AlphaFold helps researchers discover how protein mutations cause disease and how to prevent it
Luigi Vitagliano is Director of Research at the Biostructures and Bioimaging Institute in Naples, Italy. He shares his story on AlphaFold.
Being a structural biologist in the age of AlphaFold is like the early days of gold mining. Before this technology, everyone did the painstaking work of finding individual gold nuggets, cleaning them and looking at them one by one. Then, suddenly, a gold mine appeared. We couldn’t believe our luck.
For 30 years, I have been studying the proteins encoded in our DNA. Inside most human cells, there are somewhere between 20,000 and 100,000 different proteins. In some cases, the way the sequence of amino acids in a protein takes its shape, also known as “protein folding,” can be fraught with abnormalities, and these are linked to many diseases.
Recently, I examined a family of human proteins known as the potassium channel tetramerization domain (KCTD) proteins, which are particularly poorly understood. What is particularly interesting about mutations in these proteins – caused by genetic mutations – is the range of diseases they are associated with: from schizophrenia to autism and leukemia to colon cancers as well as brain disorders and movement.
As new proteins are continuously produced within cells, old or defective ones must be removed. There are 25 kinds of KCTD proteins in humans, and four-fifths of them seek out other proteins and mark them for degradation and destruction. This process is called ubiquitination and is essential for maintaining cell health and preventing disease.
When KCTD proteins do not function properly, the consequences can be debilitating for our health. However, there is much we do not understand about them. About a fifth of the KCTD proteins inside cells were a mystery to scientists like me: we had no idea what they did and therefore how to prevent them from mutating and causing disease. Until now, we have had very little structural information about them, which has been a major obstacle to KCTD research.
The structures predicted by AlphaFold revealed that during evolution their structures remained very similar despite having very different genetic codes. This was a breakthrough. Previously, we relied on genetics to assess similarities or differences between proteins. Based on the genes alone, we thought these proteins would be very different.
Using AlphaFold, we were able to create a new evolutionary family tree based on the shape of these proteins rather than their genetic sequence. Evolutionary trees are usually built using genetic information, but do not take structural similarities into account. Structure is related to function, so using this approach is exciting—it could reveal all kinds of mysteries about which KCTD proteins have similar functions and how those functions evolved over time.

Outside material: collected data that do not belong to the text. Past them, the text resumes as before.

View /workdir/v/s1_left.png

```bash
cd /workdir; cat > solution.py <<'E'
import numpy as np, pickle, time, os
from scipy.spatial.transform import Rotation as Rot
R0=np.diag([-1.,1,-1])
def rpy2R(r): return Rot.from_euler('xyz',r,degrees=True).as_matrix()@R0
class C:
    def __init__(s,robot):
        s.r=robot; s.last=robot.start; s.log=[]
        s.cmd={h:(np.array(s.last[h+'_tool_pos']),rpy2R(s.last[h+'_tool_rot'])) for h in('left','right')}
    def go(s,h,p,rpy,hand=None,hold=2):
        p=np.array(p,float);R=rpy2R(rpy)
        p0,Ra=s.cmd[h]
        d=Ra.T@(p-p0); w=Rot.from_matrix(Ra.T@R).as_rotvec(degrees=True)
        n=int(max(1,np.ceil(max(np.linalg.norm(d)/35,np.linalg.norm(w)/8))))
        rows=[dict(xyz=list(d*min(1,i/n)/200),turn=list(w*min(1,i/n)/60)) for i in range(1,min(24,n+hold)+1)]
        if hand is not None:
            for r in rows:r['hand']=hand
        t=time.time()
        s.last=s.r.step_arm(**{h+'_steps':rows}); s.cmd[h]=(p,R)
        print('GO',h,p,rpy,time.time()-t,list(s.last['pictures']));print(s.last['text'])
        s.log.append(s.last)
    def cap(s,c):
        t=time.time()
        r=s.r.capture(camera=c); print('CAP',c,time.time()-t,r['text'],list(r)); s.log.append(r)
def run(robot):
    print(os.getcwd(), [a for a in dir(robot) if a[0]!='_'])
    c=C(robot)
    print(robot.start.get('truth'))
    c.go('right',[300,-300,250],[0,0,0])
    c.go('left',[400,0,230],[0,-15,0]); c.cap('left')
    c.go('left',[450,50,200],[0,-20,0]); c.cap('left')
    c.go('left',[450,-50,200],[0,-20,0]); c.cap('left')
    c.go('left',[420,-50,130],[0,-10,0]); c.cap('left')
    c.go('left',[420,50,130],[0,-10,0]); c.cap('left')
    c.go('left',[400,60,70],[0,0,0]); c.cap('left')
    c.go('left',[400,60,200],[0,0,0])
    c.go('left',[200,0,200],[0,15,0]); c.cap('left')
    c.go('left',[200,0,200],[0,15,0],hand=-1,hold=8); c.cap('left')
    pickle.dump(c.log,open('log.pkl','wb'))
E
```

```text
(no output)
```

I used AlphaFold to examine and compare the structure of all 25 KCTD proteins for similarities and differences, to determine which parts of these proteins are important. To our delight, the predicted structures of AlphaFold appeared to be very accurate.
For example, we already knew that one part of the KCTD proteins—the BTB domain—was similar among all family members, so we assumed that this was the most important part. AlphaFold has revealed many more additional structural similarities between these proteins and opened up a whole new realm of exploration.
For 60 years – including my 30 years working in this field – we have tried and failed to find the connection between sequences and structures. Entire generations of eminent scientists could not solve this problem. Then, almost miraculously, this solution appeared. All of our data, the structural information for all KCTD family members, comes from AlphaFold. Without it, this study could not have been done at all.
My feeling was that AlphaFold was a dream. If someone had told me that in two years we would have over 200 million protein structures, I would not have believed it. Now, what lies in the coming decades is learning exactly what these proteins do. There is much more excitement and discovery ahead.